I was nervous about going; I had been feeling anxious in crowds and unsafe going out at night, and India is notoriously...erm not the safest for women traveling alone, but I took every precaution to make sure I could get to Rishikesh with as little stress as possible. I would be there for a month for the second part of my yoga teacher training - I knew I would have the best chance of feeling better if I had some structure and guidance, rather than going it alone.
When the program started, I did have some interpersonal difficulties - with certain teachers, other students, etc. I also felt my usual irrational terror at public speaking, singing mantras, and teaching classes. But over time, these fears started to fade. I began to gain confidence, to stand my ground, to speak my mind.

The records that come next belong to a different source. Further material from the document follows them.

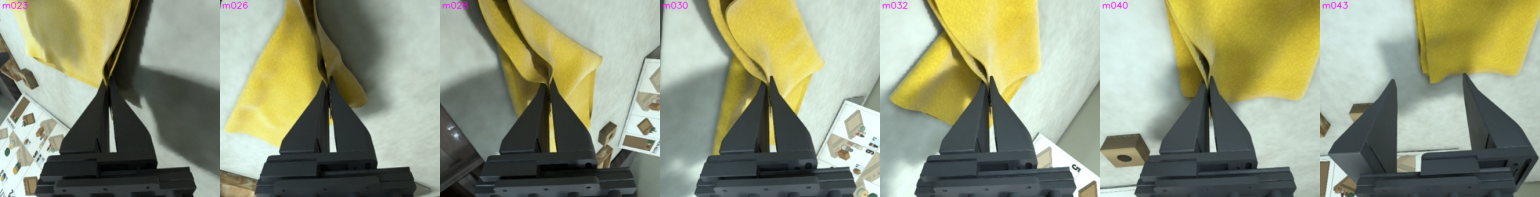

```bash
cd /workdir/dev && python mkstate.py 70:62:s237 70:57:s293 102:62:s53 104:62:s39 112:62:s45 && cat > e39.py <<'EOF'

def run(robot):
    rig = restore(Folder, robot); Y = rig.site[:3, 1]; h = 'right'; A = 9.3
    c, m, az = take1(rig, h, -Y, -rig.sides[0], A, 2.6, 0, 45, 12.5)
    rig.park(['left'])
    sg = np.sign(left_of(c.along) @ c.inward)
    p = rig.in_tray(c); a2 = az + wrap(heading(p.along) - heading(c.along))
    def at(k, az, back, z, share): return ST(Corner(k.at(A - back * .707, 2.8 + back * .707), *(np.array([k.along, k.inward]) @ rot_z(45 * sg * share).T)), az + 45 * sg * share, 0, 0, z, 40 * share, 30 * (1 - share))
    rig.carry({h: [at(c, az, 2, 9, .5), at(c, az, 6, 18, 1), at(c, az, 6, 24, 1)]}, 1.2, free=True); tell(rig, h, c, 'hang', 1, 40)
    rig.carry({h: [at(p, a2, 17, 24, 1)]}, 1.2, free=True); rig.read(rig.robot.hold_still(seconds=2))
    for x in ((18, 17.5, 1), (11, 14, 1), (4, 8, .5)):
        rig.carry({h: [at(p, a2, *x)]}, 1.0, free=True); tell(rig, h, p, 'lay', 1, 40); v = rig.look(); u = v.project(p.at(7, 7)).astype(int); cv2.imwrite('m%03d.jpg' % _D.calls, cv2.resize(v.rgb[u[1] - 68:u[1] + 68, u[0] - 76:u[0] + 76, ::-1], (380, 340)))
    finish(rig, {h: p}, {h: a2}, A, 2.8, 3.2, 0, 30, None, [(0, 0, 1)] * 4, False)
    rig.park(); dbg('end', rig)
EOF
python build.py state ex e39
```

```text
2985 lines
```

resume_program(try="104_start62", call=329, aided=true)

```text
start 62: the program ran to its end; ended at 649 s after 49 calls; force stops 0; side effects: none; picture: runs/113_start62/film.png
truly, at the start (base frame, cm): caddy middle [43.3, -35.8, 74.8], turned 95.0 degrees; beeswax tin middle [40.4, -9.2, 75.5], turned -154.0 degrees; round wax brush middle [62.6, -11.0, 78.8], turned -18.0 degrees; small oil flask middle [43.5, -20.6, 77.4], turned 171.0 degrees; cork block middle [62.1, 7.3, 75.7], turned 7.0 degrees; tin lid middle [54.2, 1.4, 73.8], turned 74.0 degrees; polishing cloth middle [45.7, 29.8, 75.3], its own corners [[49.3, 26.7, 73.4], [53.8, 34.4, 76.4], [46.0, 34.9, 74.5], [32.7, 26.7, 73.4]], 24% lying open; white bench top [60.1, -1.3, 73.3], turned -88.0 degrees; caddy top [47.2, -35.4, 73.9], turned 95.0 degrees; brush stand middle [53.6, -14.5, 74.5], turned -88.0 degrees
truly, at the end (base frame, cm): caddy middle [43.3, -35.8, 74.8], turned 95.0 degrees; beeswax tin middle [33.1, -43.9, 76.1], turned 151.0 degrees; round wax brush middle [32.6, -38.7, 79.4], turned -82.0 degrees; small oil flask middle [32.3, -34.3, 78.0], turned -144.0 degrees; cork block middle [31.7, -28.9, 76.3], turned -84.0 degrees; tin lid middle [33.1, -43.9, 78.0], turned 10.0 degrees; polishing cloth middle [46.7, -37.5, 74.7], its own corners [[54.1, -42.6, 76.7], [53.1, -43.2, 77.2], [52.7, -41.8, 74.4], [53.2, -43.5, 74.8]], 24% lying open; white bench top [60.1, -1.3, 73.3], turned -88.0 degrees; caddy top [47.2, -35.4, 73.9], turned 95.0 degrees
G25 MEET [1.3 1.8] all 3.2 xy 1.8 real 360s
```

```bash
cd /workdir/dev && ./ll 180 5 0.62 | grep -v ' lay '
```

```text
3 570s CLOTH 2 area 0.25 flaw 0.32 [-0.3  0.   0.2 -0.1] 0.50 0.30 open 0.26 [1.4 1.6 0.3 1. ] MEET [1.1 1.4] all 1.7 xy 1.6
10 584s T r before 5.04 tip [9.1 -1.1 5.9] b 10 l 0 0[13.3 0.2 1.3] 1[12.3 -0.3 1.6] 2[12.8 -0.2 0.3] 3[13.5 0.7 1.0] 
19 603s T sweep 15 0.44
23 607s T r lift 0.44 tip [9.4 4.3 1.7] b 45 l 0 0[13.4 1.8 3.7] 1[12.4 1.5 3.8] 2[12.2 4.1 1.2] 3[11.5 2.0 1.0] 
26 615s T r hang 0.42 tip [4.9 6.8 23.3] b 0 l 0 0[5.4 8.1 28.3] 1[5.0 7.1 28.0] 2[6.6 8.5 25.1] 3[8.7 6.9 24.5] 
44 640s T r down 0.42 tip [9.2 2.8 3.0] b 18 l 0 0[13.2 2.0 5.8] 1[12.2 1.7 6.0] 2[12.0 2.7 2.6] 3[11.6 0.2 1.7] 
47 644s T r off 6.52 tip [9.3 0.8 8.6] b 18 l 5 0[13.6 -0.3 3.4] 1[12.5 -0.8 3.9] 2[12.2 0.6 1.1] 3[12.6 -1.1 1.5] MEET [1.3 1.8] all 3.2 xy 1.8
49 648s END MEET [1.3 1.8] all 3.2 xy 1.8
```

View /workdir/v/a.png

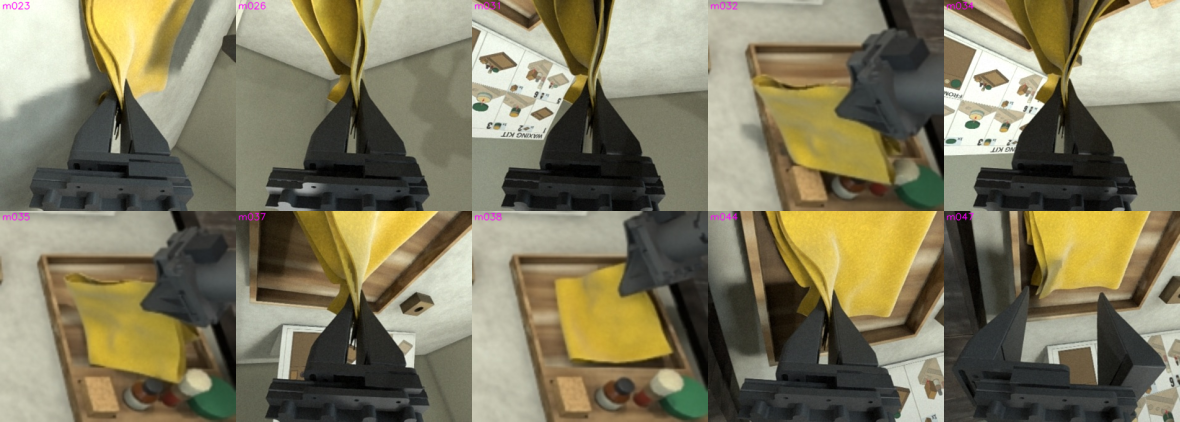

And then, about halfway through the course, I experienced an almost indescribable meditative state. I won't go into to much detail, but ultimately, I connected with something so much greater than myself, that my remaining fears and inhibitions fell away. I felt calm; I felt safe. For the first time I could remember, I felt like myself. I felt like I knew what I wanted, that I had the energy to actually show up in the world, to contribute to the fullest. And I knew that, no matter what happened, everything would turn out fine. I began to pick up on and listen to signs from the universe. It was nothing but pure magic. And from this security, I was able to move forward.
This was an amazing development for me personally, and it changed the course of my path. I felt the strength to act on things I had only dreamed of. It changed the way I conducted myself at work and with strangers. And somehow, even though I was spending more time on my personal practices than ever, I also was making friends in Munich for the first time in two years.
At the same time, this had dramatic repercussions for my plans and my relationships. In some ways, people who I had known for years encountered a different person in me. For example, some met resistance from a person they were accustomed to being amenable, a pushover. And my priorities had shifted. I realized that, for the last few years, out of a combination of people-pleasing, fear, and low self-worth, I had put my dreams on the back-burner. So after returning from India, following what I felt to be my purpose in life became paramount. These things led to a lot of upheaval - some relationships ending, some changing. In some ways, in exploring this newfound power, I swung like a pendulum, testing the boundaries like a child. I was actually going through a process that most people begin as children. It wasn't always easy for the people around me, and I'm eternally grateful to the people who stuck with me or supported me through this time.
Though it's been a learning process, it's been worth it, and I can't imagine returning to how things were before. Since returning from India, I have completed a reiki certification, applied to and chosen a PhD program, have come back to nutrition and wellness coaching, and couldn't be more excited for the future - despite the transitional difficulties that have come with all of this. I feel aligned, and I can see my place in a story that is still unfolding, but finally makes sense.